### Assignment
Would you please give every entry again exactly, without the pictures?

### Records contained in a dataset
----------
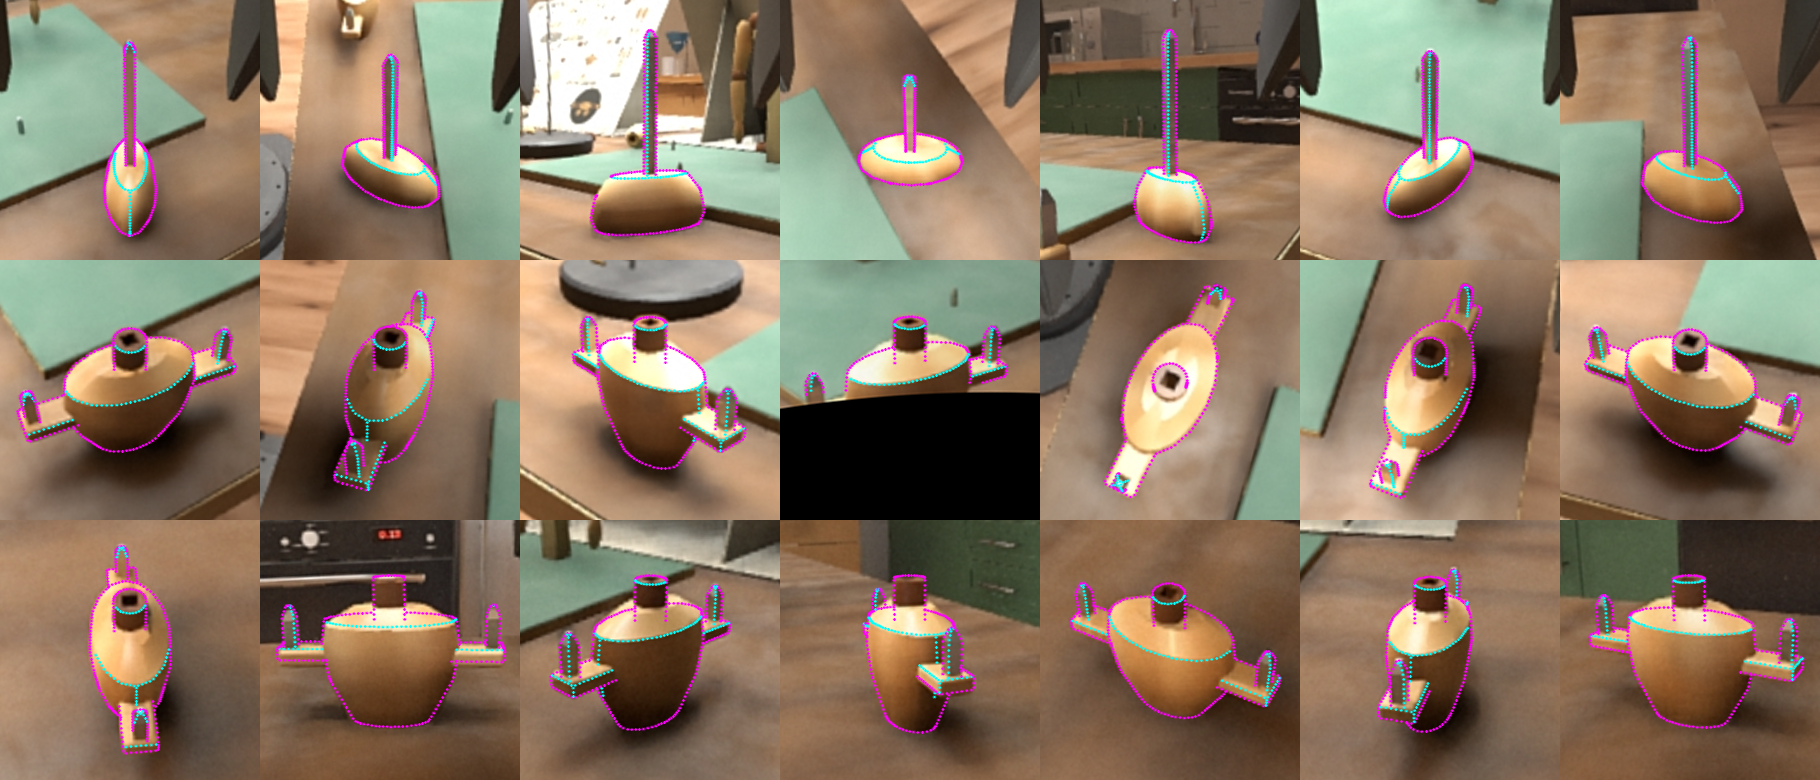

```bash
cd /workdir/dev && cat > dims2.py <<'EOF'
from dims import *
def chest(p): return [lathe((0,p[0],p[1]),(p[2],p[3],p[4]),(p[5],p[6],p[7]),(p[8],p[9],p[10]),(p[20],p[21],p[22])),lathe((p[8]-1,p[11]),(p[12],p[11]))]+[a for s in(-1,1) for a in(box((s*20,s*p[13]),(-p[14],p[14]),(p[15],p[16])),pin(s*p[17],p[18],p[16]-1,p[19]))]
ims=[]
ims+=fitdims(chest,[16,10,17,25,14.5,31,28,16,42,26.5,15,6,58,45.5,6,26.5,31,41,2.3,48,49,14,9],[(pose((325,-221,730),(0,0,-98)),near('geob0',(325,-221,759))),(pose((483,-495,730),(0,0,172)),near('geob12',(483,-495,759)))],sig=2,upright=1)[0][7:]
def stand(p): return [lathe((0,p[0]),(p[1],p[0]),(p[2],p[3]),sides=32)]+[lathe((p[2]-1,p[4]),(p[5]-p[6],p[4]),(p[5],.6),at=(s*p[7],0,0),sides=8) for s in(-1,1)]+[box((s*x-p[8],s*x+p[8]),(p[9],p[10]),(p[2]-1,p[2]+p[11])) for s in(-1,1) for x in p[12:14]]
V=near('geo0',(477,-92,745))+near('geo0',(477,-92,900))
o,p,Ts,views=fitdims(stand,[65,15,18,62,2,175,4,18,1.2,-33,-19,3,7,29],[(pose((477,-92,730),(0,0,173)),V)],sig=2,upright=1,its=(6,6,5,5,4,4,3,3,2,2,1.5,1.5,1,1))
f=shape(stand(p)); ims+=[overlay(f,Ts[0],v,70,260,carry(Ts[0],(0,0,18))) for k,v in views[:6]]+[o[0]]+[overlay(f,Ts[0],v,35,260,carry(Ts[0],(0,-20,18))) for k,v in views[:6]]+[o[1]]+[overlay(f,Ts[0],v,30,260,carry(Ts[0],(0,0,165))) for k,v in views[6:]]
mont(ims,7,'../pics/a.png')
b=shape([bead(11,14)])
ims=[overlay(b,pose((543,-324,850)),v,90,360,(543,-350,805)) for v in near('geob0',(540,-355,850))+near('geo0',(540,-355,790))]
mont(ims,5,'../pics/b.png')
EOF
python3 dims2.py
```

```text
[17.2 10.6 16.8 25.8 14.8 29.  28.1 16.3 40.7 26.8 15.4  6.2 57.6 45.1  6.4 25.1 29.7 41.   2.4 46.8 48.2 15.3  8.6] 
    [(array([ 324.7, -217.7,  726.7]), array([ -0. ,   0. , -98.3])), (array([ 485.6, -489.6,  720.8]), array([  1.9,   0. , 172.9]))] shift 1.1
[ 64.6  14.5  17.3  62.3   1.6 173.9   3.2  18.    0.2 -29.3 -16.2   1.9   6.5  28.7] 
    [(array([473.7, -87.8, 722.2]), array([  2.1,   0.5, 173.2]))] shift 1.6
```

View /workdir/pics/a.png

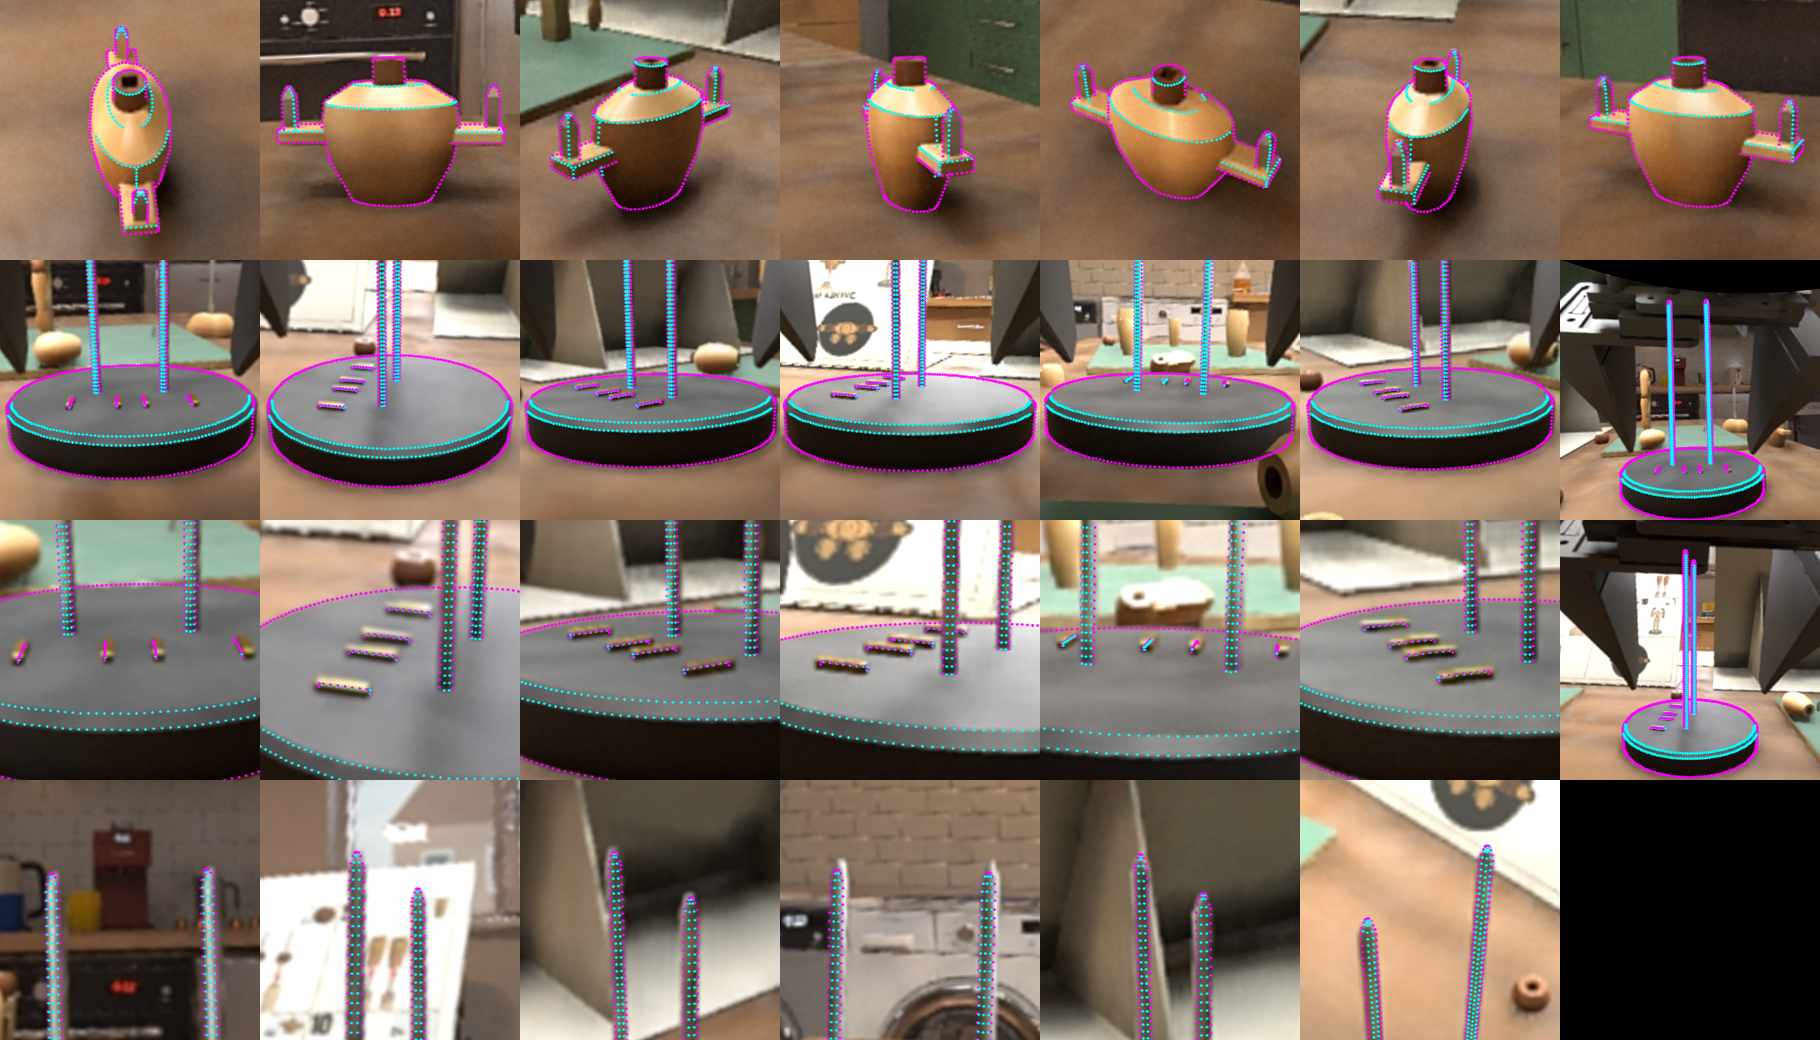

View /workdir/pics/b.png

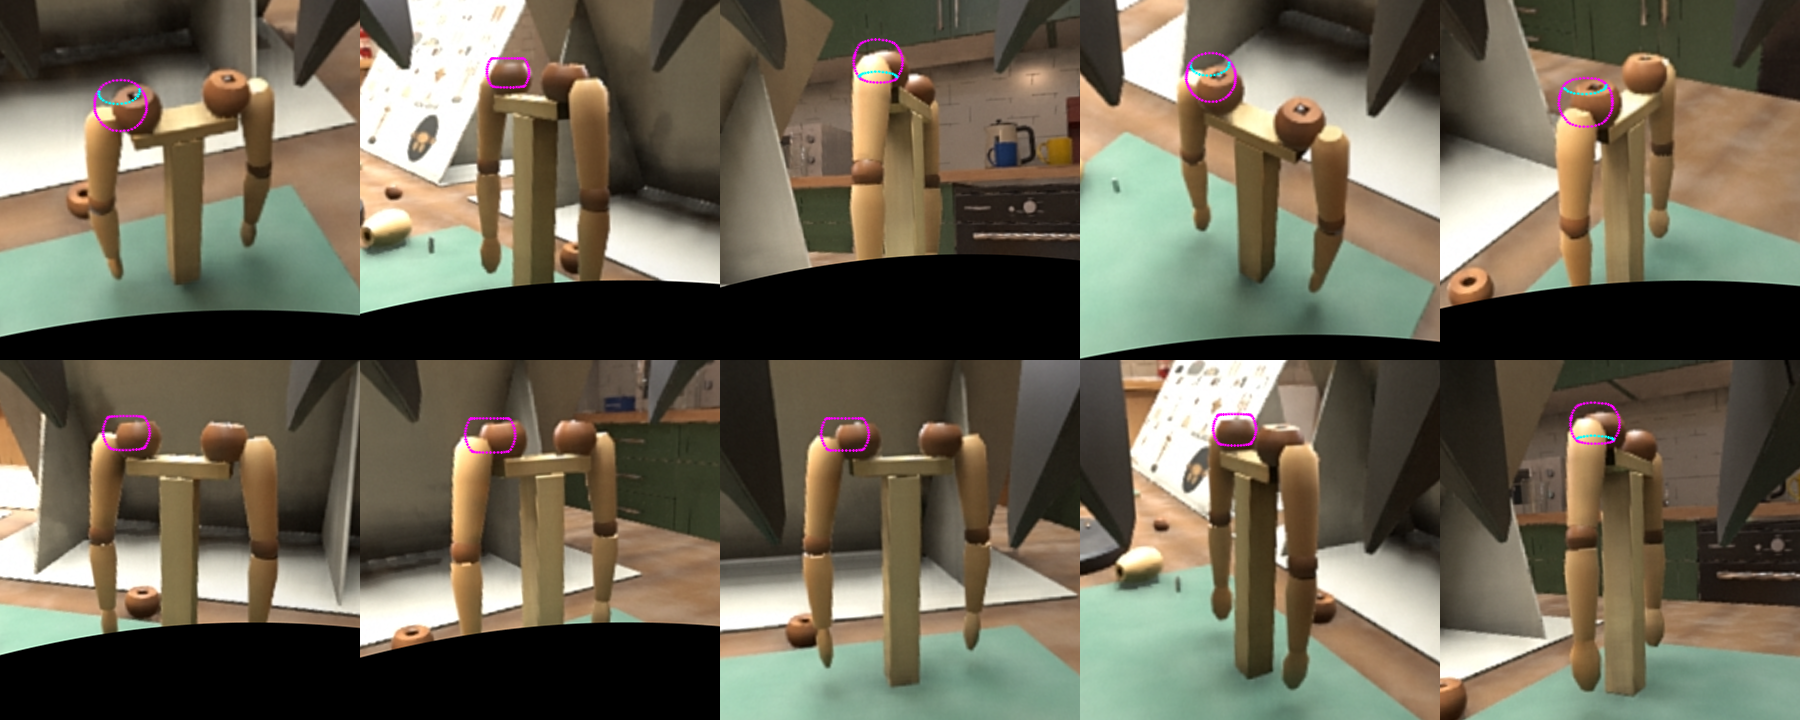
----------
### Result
```bash
cd /workdir/dev && cat > dims2.py <<'EOF'
from dims import *
def chest(p): return [lathe((0,p[0],p[1]),(p[2],p[3],p[4]),(p[5],p[6],p[7]),(p[8],p[9],p[10]),(p[20],p[21],p[22])),lathe((p[8]-1,p[11]),(p[12],p[11]))]+[a for s in(-1,1) for a in(box((s*20,s*p[13]),(-p[14],p[14]),(p[15],p[16])),pin(s*p[17],p[18],p[16]-1,p[19]))]
ims=[]
ims+=fitdims(chest,[16,10,17,25,14.5,31,28,16,42,26.5,15,6,58,45.5,6,26.5,31,41,2.3,48,49,14,9],[(pose((325,-221,730),(0,0,-98)),near('geob0',(325,-221,759))),(pose((483,-495,730),(0,0,172)),near('geob12',(483,-495,759)))],sig=2,upright=1)[0][7:]
def stand(p): return [lathe((0,p[0]),(p[1],p[0]),(p[2],p[3]),sides=32)]+[lathe((p[2]-1,p[4]),(p[5]-p[6],p[4]),(p[5],.6),at=(s*p[7],0,0),sides=8) for s in(-1,1)]+[box((s*x-p[8],s*x+p[8]),(p[9],p[10]),(p[2]-1,p[2]+p[11])) for s in(-1,1) for x in p[12:14]]
V=near('geo0',(477,-92,745))+near('geo0',(477,-92,900))
o,p,Ts,views=fitdims(stand,[65,15,18,62,2,175,4,18,1.2,-33,-19,3,7,29],[(pose((477,-92,730),(0,0,173)),V)],sig=2,upright=1,its=(6,6,5,5,4,4,3,3,2,2,1.5,1.5,1,1))
f=shape(stand(p)); ims+=[overlay(f,Ts[0],v,70,260,carry(Ts[0],(0,0,18))) for k,v in views[:6]]+[o[0]]+[overlay(f,Ts[0],v,35,260,carry(Ts[0],(0,-20,18))) for k,v in views[:6]]+[o[1]]+[overlay(f,Ts[0],v,30,260,carry(Ts[0],(0,0,165))) for k,v in views[6:]]
mont(ims,7,'../pics/a.png')
b=shape([bead(11,14)])
ims=[overlay(b,pose((543,-324,850)),v,90,360,(543,-350,805)) for v in near('geob0',(540,-355,850))+near('geo0',(540,-355,790))]
mont(ims,5,'../pics/b.png')
EOF
python3 dims2.py
```

```text
[17.2 10.6 16.8 25.8 14.8 29.  28.1 16.3 40.7 26.8 15.4  6.2 57.6 45.1  6.4 25.1 29.7 41.   2.4 46.8 48.2 15.3  8.6] 
    [(array([ 324.7, -217.7,  726.7]), array([ -0. ,   0. , -98.3])), (array([ 485.6, -489.6,  720.8]), array([  1.9,   0. , 172.9]))] shift 1.1
[ 64.6  14.5  17.3  62.3   1.6 173.9   3.2  18.    0.2 -29.3 -16.2   1.9   6.5  28.7] 
    [(array([473.7, -87.8, 722.2]), array([  2.1,   0.5, 173.2]))] shift 1.6
```

View /workdir/pics/a.png


View /workdir/pics/b.png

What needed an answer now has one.